Honorables sénateurs, c'est dans un esprit non partisan que je vous exhorte à appuyer le projet de loi C-232.

Les parlementaires ont toujours eu cette capacité de s'élever au- dessus de la partisanerie politique pour traiter de la question linguistique.

Lorsque le leader du gouvernement au Sénat demandait aux sénateurs d'adopter le projet de loi C-72 en 1988, l'honorable sénateur Murray le fit en ces termes, et je cite :

Et c'est essentiellement ce que je demande aux honorables sénateurs aujourd'hui : de faire un autre pas en avant en respectant l'engagement pris par le gouvernement fédéral à l'égard des langues officielles.

Il disait également ceci :

Le projet de loi à l'étude nous entraîne plus loin sur la voie que les Pères de la Confédération nous ont tracée, une voie que jalonnent, lorsque nous la suivons bien, les principes de la justice, de la tolérance et du respect de nos compatriotes.
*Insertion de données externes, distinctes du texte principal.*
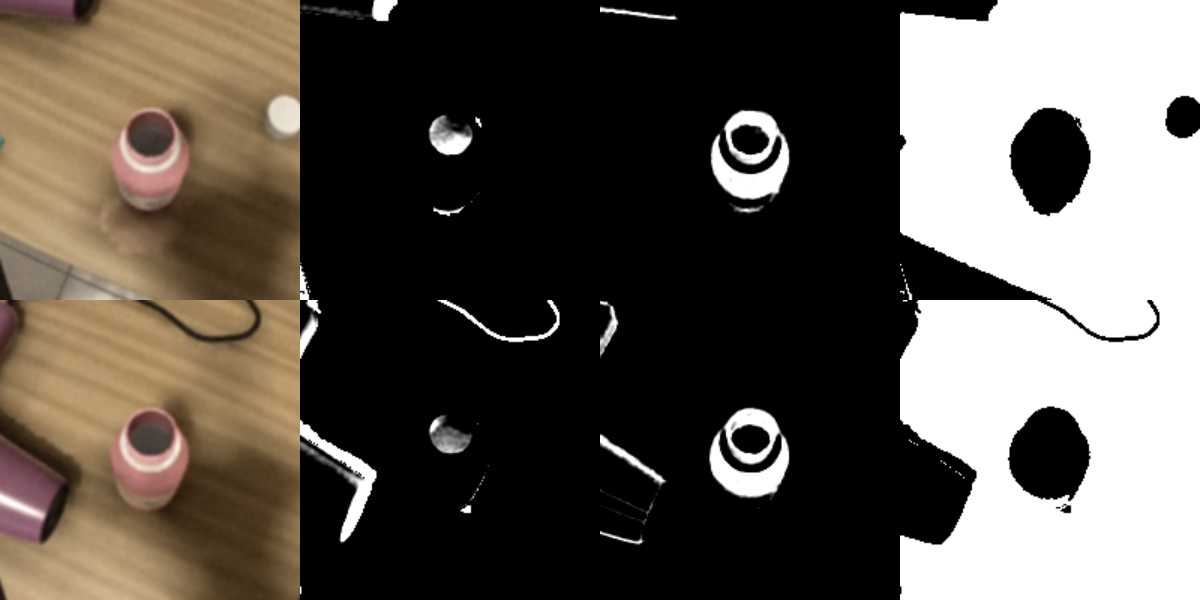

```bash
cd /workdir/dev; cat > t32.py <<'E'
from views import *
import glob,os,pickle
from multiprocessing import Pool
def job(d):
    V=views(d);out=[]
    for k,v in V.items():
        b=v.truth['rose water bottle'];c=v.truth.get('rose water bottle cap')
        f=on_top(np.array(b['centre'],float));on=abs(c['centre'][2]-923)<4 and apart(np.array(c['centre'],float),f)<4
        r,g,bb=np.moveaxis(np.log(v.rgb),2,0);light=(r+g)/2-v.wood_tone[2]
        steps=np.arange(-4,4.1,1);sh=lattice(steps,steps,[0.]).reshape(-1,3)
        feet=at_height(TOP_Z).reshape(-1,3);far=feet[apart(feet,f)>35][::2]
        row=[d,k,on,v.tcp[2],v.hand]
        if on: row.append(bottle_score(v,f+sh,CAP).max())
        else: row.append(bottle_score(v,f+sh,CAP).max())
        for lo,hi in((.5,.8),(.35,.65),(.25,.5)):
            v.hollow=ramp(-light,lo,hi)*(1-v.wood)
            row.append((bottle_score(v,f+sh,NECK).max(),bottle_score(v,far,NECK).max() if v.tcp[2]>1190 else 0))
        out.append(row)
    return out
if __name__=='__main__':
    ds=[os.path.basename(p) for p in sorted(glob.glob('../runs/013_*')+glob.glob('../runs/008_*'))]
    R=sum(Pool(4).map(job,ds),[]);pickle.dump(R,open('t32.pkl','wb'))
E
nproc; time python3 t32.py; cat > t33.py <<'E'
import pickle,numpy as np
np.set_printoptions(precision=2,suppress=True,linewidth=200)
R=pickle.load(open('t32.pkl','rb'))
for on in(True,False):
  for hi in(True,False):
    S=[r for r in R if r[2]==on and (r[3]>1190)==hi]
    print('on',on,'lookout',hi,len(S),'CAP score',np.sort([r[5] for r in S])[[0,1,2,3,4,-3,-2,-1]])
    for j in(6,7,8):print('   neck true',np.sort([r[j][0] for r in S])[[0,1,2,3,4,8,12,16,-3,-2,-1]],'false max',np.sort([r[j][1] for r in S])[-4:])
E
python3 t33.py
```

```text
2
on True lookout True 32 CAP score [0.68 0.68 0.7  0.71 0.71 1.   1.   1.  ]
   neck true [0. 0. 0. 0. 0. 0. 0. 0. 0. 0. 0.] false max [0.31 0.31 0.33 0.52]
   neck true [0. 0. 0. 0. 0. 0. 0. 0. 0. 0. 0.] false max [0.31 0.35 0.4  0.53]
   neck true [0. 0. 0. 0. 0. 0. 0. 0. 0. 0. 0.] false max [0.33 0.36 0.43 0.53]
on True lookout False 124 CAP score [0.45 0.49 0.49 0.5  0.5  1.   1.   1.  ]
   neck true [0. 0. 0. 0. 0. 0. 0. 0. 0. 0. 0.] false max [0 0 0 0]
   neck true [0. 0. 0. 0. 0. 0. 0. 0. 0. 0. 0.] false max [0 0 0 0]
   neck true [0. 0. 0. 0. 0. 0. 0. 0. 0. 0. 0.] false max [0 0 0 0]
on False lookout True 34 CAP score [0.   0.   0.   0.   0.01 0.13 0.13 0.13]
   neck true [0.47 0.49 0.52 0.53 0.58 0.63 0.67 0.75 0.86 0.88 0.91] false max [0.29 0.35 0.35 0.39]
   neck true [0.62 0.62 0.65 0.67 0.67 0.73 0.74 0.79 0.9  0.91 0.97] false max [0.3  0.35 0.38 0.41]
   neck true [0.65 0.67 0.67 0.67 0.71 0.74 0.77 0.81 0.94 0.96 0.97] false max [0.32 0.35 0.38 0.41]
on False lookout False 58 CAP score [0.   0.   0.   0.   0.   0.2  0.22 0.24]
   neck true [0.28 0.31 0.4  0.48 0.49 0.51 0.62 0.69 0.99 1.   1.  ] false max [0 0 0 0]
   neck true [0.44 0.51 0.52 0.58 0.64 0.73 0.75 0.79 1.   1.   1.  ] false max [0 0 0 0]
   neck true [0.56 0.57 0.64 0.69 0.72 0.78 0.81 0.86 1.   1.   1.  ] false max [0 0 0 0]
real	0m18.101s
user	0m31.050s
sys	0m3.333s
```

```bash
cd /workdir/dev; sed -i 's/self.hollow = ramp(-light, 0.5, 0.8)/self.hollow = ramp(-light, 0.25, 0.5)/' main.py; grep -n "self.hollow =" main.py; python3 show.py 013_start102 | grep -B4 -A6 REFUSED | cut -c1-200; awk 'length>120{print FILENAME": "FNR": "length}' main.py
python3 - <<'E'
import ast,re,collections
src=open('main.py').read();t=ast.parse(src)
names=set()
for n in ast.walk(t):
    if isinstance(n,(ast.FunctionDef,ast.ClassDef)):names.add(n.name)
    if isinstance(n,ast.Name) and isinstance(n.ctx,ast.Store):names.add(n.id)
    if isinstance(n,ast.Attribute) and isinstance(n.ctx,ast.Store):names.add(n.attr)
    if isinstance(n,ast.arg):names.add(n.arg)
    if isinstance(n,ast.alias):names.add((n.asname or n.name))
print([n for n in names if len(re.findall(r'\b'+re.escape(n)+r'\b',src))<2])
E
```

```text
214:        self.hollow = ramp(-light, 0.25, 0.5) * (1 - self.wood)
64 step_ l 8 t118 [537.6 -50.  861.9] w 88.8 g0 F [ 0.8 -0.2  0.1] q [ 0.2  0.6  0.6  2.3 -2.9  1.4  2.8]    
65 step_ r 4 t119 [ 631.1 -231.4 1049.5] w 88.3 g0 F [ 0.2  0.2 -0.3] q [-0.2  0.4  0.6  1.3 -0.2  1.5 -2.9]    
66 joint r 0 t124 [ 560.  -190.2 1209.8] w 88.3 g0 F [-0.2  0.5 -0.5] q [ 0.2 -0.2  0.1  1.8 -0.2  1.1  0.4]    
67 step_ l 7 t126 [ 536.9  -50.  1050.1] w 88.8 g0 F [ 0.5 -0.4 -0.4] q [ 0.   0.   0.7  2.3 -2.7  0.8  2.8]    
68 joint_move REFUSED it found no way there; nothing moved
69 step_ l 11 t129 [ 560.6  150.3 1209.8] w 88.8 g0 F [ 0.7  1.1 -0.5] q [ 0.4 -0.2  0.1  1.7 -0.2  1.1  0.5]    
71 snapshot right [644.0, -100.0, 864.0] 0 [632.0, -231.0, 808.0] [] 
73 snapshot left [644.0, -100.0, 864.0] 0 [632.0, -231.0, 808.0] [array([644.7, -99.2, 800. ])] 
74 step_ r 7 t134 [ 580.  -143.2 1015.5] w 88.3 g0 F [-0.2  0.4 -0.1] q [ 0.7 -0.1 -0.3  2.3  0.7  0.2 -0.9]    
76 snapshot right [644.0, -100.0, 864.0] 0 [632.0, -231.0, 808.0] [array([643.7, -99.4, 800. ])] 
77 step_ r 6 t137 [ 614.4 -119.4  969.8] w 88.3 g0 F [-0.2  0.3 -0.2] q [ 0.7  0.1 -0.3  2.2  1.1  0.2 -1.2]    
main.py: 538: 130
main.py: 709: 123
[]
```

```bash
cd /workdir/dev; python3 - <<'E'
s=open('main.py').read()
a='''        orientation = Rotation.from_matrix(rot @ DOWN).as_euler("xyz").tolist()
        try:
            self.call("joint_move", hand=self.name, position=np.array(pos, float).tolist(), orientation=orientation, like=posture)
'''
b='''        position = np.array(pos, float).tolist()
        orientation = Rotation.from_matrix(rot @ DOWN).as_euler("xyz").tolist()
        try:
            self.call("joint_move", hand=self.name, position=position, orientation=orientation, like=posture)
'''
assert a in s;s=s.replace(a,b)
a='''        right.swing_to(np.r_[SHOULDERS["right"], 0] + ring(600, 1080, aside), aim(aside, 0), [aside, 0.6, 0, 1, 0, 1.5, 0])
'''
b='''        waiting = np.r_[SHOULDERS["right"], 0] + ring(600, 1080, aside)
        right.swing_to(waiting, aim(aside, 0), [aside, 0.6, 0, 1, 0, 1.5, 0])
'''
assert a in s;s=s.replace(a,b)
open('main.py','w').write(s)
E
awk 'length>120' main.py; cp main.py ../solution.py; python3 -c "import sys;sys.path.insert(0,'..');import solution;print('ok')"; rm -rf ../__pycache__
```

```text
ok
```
C'est un peu ce qui se passe aujourd'hui. Nous pouvons faire un pas en avant dans l'esprit des Pères de la Confédération.

Pour ceux et celles que j'entends souvent dire qu'il faut respecter la volonté des élus de l'autre endroit, c'est l'occasion d'agir en conséquence.

Avec une attitude non partisane, une ouverture d'esprit et dans un élan de générosité, nous pouvons, en adoptant le projet de loi C-232, faire preuve de leadership tout en montrant nos meilleurs sentiments à l'endroit des parlants français de ce pays.